A Simple Tool to Manage Innovation
by Ed’s chart during the sales quarterly, Dickies single decent slide, article
by Monitor group – and adapted by djk
In the band of activity at the lower left of the matrix are core innovation initiatives — efforts to make incremental changes to existing products and incremental inroads into new markets. Whether in the form of new packaging (two belts in a box, plus one value adds, XGear packaging), slight reformulations (tie plus tie bar, added belly bands, new fixtures), or added service convenience (for example, new shippers, QR codes, VIM, in-store merchandising), such innovations draw on assets the company already has in place.
At the opposite corner of the matrix are transformational initiatives, designed to create new offers — if not whole new businesses — to serve new markets and customer needs.
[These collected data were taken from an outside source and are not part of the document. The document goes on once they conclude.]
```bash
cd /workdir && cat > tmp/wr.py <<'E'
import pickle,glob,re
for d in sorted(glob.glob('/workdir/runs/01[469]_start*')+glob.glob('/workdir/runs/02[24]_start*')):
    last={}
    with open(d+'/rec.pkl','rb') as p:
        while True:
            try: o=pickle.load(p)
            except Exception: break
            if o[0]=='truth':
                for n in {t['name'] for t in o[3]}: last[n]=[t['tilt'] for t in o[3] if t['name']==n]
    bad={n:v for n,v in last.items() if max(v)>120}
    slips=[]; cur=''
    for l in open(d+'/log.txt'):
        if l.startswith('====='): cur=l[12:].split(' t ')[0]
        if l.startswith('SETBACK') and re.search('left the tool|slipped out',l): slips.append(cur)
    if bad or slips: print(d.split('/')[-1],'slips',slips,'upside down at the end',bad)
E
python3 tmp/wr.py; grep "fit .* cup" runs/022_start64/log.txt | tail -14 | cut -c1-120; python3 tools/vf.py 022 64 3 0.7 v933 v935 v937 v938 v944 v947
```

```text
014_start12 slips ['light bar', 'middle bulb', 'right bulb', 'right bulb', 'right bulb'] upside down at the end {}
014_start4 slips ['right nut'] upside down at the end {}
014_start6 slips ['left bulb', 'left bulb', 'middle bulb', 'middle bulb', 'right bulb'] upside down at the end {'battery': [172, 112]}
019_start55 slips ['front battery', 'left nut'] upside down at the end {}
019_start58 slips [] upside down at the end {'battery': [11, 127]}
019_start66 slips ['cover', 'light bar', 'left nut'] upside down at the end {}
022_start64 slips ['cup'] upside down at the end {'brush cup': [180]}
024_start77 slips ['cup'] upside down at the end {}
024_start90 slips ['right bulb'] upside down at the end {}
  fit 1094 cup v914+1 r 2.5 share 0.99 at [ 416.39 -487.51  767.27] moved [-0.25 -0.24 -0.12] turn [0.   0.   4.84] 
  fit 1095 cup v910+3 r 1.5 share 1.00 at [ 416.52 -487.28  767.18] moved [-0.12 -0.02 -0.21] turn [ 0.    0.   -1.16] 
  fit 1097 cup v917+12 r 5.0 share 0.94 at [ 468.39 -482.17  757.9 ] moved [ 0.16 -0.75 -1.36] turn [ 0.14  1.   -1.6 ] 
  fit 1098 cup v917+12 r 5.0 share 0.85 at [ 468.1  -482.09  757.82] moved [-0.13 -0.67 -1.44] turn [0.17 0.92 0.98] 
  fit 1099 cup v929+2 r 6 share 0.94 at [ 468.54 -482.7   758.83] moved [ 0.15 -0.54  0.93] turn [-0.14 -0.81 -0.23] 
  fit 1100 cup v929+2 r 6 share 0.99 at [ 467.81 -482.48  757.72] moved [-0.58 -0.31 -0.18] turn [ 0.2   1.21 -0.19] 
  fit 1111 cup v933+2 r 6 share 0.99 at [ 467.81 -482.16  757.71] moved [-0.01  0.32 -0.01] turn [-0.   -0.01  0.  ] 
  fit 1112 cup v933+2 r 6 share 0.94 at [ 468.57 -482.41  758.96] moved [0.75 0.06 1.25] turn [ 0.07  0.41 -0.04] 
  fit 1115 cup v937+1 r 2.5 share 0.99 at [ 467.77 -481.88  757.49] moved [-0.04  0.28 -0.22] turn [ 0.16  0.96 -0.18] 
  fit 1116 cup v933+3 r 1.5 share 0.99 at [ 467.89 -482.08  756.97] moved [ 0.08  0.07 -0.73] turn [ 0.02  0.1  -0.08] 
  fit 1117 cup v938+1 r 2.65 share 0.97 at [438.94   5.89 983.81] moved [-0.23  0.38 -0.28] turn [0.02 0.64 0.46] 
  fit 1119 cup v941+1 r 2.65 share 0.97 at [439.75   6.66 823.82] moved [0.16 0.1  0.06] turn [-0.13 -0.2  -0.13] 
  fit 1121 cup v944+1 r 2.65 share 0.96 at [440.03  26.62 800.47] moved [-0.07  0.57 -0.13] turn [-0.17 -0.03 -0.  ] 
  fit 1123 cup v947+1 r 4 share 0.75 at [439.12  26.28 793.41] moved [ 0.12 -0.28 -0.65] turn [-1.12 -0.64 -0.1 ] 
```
These are the innovations that, when successful, make headlines: Think of iTunes, the Tata Nano, and the Starbucks in-store experience. These sorts of innovations, also called breakthrough, disruptive, or game changing, generally require that the company call on unfamiliar assets — for example, building capabilities to gain a deeper understanding of customers, to communicate about products that have no direct antecedents, and to develop markets that aren't yet mature.
In the middle are adjacent innovations, which can share characteristics with core and transformational innovations. An adjacent innovation involves leveraging something the company does well into a new space. Randa Seasonal Footwear is a case in point. Adjacent innovations allow a company to draw on existing capabilities but necessitate putting those capabilities to new uses. They require fresh, proprietary insight into customer needs, demand trends, market structure, competitive dynamics, technology trends, and other market variables.
The Innovation Ambition Matrix offers no inherent prescription. Its power lies in the two exercises it facilitates:
· First, it gives managers a framework for surveying all the initiatives the business has under way: How many are being pursued in each realm, and how much investment is going to each type of innovation?
· Second, it gives managers a way to discuss the right overall ambition for the company's innovation portfolio.
For one company — say, the world’s largest men’s accessories company — succeeding as a great innovator might mean investing in initiatives that tend toward the lower left, such as small extensions to existing product lines. A high-tech company might move toward the upper right, taking bigger risks on more-audacious innovations for the chance of bigger payoffs. Although this may sound obvious, few organizations think about the best level of innovation to target, and fewer still manage to achieve it.